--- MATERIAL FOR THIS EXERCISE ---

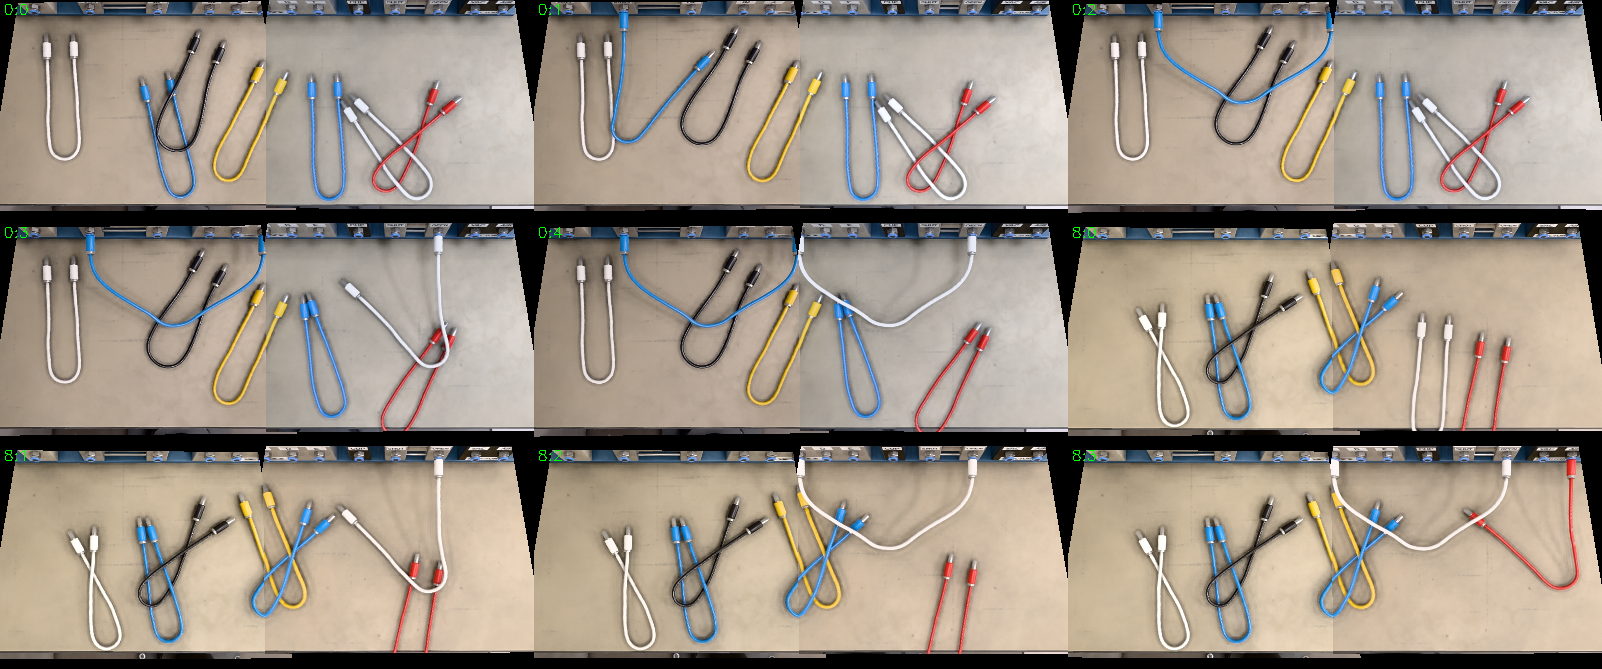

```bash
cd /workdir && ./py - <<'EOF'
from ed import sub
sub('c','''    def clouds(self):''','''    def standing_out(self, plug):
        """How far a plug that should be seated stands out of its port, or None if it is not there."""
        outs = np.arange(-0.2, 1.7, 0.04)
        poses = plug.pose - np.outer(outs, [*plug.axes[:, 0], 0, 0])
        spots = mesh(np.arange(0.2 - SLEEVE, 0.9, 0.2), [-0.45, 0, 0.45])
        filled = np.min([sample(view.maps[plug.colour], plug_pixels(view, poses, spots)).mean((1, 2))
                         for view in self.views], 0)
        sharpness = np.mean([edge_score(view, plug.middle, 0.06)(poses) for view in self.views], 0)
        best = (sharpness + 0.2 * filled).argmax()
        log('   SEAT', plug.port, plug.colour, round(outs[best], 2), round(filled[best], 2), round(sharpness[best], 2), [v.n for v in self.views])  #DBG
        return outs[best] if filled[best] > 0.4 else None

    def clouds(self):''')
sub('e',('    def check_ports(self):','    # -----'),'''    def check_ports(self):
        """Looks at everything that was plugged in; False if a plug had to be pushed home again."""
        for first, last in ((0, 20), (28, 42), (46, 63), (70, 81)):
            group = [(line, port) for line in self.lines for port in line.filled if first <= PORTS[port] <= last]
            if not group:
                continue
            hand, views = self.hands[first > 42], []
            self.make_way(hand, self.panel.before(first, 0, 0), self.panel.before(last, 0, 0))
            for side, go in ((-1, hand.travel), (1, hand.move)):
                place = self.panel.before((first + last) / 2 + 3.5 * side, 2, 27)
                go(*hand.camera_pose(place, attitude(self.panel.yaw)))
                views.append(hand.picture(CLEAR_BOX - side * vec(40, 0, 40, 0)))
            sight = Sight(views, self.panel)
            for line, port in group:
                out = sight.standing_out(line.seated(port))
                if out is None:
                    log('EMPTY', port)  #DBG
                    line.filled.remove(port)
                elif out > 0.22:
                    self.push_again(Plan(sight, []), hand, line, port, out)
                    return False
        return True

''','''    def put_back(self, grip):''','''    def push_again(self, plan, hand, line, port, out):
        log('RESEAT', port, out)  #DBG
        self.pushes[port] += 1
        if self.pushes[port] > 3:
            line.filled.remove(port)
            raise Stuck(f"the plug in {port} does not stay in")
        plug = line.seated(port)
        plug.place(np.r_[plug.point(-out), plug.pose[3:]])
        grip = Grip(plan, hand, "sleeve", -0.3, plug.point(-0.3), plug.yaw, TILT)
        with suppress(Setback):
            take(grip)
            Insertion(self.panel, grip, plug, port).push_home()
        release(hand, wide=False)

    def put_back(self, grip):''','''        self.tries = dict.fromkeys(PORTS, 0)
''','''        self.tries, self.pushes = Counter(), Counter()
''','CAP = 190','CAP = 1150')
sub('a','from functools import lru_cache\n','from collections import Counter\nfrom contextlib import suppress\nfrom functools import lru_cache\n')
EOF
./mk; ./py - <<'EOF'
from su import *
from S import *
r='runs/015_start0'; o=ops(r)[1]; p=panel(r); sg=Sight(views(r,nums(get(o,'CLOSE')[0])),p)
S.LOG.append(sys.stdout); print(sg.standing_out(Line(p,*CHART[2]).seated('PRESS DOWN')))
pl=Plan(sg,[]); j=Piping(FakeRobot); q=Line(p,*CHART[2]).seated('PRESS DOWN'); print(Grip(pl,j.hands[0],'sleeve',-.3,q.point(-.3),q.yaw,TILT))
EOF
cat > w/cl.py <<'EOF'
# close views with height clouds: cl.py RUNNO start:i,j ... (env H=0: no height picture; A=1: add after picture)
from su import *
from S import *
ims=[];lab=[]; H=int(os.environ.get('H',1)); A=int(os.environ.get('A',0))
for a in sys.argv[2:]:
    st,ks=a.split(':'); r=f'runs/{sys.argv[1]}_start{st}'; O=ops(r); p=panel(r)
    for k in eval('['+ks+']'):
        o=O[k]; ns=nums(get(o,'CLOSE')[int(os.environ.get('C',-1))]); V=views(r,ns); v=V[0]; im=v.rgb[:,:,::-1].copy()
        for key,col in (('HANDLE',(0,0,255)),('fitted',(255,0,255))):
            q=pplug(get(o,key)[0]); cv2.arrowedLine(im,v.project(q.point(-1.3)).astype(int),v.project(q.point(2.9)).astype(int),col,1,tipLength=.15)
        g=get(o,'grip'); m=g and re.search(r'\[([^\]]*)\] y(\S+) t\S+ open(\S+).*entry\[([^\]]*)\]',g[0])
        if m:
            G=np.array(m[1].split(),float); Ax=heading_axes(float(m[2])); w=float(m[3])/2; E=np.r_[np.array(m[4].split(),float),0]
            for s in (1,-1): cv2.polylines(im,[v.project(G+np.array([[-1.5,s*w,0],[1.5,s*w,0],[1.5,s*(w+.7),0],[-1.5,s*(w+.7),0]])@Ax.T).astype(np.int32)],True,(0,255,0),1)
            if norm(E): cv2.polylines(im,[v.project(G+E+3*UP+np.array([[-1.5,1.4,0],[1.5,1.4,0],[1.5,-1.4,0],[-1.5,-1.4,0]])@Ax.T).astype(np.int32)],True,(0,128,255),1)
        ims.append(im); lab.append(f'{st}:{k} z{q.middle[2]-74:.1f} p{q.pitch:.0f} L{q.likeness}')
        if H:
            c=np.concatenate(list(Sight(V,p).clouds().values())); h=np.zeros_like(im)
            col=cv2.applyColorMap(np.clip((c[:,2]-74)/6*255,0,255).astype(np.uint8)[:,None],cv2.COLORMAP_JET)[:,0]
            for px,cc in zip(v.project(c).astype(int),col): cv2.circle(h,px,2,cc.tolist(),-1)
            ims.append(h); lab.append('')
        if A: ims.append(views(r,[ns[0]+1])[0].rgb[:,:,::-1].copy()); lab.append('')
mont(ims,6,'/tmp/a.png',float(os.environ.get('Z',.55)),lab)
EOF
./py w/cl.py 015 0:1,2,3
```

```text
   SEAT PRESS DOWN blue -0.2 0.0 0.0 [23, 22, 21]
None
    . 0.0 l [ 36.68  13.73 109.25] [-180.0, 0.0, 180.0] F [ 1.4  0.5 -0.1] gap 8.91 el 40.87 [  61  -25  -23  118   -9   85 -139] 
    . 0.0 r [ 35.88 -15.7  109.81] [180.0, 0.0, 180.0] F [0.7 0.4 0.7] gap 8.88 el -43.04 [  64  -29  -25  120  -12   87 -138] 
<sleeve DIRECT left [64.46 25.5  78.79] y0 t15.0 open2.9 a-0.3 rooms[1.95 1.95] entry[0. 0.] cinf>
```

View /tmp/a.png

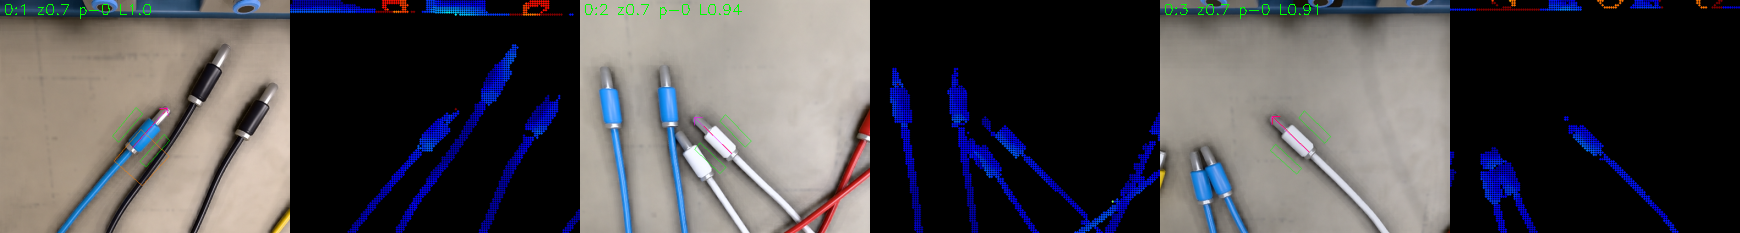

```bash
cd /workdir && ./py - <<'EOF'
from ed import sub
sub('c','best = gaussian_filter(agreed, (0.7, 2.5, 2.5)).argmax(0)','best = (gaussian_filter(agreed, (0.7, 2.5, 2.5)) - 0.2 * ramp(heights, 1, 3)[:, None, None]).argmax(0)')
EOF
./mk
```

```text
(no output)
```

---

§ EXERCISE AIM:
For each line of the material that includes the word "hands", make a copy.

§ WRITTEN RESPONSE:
            hand, views = self.hands[first > 42], []
pl=Plan(sg,[]); j=Piping(FakeRobot); q=Line(p,*CHART[2]).seated('PRESS DOWN'); print(Grip(pl,j.hands[0],'sleeve',-.3,q.point(-.3),q.yaw,TILT))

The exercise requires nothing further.